Israeli technology company

Sentrycs is an Israeli company that develops counter-unmanned aerial system technology. Its systems detect, identify, track, and mitigate unauthorized drones by analyzing communications between drones and their operators.

== Technology ==
Sentrycs develops protocol-based counter-drone systems using technology it calls Cyber over RF. The systems analyze radio-frequency communications to identify drones and locate their operators. They can also disconnect selected drones from their controllers and direct them to a designated landing location. The technology is designed to operate alongside other counter-drone components, including radar and electro-optical sensors.

== History ==
Sentrycs was founded in 2017. In 2024, the company reported that its technology had been selected for use at military installations in Europe. The company also reported that its systems had been evaluated for use by security authorities in the United Kingdom.
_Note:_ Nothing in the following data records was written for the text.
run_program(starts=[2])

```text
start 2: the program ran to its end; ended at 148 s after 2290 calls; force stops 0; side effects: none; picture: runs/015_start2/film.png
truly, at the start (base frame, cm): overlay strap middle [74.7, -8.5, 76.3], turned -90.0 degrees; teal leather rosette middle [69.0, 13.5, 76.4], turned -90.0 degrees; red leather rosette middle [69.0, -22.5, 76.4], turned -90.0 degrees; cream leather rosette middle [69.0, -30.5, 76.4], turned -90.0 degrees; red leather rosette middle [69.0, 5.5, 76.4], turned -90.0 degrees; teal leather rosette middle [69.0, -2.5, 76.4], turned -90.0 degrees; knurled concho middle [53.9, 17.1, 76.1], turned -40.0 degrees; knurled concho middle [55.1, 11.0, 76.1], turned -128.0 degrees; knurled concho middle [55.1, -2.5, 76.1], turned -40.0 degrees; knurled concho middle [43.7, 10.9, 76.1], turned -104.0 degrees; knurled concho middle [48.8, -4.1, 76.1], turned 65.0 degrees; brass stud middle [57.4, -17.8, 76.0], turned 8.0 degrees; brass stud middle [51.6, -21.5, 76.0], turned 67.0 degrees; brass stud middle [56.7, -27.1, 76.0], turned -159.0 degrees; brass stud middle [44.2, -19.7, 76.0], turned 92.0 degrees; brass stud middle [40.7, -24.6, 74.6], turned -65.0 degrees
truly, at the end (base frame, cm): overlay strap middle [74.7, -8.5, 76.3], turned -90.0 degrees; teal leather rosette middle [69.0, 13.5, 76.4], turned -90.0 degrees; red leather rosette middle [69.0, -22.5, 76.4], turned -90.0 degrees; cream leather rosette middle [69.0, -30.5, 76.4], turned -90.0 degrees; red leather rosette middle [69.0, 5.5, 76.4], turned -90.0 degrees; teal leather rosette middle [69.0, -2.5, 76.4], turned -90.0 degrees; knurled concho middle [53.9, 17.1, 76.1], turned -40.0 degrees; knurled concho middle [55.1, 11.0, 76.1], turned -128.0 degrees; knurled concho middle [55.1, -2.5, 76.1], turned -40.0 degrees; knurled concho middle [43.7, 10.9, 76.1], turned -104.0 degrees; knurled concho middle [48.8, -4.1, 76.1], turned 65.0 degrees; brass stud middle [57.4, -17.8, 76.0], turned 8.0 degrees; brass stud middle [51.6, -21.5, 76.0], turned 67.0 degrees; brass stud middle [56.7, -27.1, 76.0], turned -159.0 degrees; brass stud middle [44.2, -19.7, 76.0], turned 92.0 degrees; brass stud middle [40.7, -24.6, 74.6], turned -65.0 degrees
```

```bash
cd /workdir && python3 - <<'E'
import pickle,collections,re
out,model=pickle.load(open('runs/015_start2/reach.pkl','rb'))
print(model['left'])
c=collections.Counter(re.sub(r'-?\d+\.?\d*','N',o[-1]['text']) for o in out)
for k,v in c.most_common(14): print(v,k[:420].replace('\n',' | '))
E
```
In August 2024, Sentrycs signed a memorandum of understanding with Mahindra Group to develop and manufacture counter-drone systems for the Indian market.

In 2025, Sentrycs entered a partnership with XTEND to combine its detection and mitigation technology with XTEND’s unmanned aircraft systems. The companies said the integrated system would be used to detect unauthorized drones and deploy an interceptor when required.

Later that year, Rafael Advanced Defense Systems announced that Sentrycs’ technology would be integrated into its Drone Dome counter-UAS system. The integration added protocol-based detection and mitigation capabilities to the platform.

In 2025, Sentrycs also reported receiving a contract to supply counter-drone systems to a national security agency in Latin America. The customer and contract value were not disclosed.

The company separately received a contract to deploy counter-UAS systems for a national security organization in Africa. The country and contract value were not publicly identified.

Sentrycs has received an Army Technology Innovation Award and a Globee Award for its counter-drone technology. Frost & Sullivan also included the company in its 2024 assessment of the Israeli counter-UAS market.